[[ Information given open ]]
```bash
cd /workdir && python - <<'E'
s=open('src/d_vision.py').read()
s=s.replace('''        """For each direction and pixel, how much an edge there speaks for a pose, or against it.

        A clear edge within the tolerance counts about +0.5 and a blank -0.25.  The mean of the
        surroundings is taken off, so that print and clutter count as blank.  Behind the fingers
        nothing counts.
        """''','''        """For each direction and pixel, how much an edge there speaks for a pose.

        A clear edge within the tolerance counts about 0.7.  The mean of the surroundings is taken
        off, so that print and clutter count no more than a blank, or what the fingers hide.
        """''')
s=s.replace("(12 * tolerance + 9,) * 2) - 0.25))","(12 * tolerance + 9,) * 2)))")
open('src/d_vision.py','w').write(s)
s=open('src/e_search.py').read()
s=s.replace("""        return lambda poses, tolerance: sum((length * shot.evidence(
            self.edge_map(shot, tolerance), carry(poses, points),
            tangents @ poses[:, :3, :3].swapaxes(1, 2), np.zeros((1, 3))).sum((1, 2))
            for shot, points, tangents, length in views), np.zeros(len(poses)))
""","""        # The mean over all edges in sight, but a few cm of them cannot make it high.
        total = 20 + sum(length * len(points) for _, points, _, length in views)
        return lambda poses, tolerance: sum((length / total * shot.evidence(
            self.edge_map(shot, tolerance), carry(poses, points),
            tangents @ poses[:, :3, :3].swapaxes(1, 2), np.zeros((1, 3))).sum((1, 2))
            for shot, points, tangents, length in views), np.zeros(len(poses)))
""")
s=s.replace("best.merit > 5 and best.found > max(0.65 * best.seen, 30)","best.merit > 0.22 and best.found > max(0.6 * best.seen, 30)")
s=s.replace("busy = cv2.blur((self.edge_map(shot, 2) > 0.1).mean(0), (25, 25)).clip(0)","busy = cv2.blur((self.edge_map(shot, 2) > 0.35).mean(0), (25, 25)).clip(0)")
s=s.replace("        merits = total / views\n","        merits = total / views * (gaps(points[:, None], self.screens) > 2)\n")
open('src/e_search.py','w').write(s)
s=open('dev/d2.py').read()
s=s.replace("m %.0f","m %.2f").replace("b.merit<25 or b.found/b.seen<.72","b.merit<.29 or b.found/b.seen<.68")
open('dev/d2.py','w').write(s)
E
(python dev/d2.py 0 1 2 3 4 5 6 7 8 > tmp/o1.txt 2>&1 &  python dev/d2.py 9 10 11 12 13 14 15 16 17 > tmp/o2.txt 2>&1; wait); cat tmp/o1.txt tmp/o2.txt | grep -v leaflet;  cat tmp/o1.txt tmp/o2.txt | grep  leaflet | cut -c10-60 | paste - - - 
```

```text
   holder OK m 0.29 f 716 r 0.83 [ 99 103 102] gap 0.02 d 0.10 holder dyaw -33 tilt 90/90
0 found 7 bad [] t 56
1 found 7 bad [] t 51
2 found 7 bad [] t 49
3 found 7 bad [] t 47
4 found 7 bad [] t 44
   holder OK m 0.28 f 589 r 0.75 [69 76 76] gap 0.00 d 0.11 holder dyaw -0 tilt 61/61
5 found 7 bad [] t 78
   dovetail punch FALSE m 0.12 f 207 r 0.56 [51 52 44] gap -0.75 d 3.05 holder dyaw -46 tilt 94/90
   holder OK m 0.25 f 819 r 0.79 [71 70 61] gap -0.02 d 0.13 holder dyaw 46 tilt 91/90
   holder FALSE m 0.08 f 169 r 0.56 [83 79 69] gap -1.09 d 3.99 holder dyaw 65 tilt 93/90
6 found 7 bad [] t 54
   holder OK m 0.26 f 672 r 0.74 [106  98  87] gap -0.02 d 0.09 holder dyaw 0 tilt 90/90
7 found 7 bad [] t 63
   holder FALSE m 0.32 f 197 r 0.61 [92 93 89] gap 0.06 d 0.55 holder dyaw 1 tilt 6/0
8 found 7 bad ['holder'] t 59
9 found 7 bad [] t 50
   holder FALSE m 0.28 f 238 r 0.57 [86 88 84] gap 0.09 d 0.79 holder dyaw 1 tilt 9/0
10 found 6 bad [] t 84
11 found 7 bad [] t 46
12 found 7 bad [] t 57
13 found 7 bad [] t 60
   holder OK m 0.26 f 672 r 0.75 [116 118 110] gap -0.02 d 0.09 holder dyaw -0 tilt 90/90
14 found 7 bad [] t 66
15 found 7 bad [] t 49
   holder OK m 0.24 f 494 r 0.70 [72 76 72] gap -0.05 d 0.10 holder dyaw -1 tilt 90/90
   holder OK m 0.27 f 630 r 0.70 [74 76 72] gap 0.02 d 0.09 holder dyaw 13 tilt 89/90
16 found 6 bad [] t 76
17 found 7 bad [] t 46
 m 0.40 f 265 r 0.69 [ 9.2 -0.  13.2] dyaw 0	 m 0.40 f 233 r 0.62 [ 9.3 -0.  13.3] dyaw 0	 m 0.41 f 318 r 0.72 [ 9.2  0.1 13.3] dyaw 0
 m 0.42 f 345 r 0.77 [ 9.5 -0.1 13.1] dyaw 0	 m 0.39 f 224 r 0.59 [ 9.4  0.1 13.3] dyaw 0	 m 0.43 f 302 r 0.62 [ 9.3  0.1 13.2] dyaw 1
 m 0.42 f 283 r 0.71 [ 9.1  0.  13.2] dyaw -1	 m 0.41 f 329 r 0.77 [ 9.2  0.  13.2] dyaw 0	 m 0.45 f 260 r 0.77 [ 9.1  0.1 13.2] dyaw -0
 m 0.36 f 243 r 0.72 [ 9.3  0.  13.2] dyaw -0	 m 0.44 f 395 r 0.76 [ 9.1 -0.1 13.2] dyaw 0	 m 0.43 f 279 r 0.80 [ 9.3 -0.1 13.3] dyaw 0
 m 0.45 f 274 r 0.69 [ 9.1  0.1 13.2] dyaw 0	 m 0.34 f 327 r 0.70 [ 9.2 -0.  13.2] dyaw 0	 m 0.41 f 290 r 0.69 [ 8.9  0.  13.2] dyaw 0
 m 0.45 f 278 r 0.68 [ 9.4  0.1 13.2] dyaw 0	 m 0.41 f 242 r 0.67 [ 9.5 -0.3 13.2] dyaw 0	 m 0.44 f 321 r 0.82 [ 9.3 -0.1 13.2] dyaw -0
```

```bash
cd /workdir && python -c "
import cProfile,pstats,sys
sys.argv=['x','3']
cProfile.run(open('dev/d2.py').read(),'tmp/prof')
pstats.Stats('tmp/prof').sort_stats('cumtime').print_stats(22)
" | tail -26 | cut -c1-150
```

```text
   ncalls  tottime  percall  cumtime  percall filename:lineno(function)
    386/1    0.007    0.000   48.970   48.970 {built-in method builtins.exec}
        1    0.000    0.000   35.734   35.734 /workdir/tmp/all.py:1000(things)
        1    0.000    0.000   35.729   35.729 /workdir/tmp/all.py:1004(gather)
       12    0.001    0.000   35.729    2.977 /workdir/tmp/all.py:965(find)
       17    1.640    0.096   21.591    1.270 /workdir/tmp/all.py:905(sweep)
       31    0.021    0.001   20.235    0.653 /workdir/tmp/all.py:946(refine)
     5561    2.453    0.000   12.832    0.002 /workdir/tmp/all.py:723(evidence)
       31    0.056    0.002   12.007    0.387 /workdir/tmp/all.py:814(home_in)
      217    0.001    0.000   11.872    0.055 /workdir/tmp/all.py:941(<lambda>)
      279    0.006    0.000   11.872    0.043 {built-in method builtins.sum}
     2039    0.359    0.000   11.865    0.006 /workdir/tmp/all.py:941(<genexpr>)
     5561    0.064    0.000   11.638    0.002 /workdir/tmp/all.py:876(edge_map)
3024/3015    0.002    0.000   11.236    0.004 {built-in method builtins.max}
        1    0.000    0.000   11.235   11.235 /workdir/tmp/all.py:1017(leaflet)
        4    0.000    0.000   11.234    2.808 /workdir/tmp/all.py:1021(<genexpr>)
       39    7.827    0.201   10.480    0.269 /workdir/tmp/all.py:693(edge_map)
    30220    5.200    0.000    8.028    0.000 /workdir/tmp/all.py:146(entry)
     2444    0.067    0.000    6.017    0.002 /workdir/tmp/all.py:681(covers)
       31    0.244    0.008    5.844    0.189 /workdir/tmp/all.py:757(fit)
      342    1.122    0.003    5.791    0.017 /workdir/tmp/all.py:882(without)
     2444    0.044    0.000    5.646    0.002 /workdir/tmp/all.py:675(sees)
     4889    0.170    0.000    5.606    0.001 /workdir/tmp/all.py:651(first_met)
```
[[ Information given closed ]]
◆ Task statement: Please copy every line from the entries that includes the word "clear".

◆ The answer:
        A clear edge within the tolerance counts about +0.5 and a blank -0.25.  The mean of the
        A clear edge within the tolerance counts about 0.7.  The mean of the surroundings is taken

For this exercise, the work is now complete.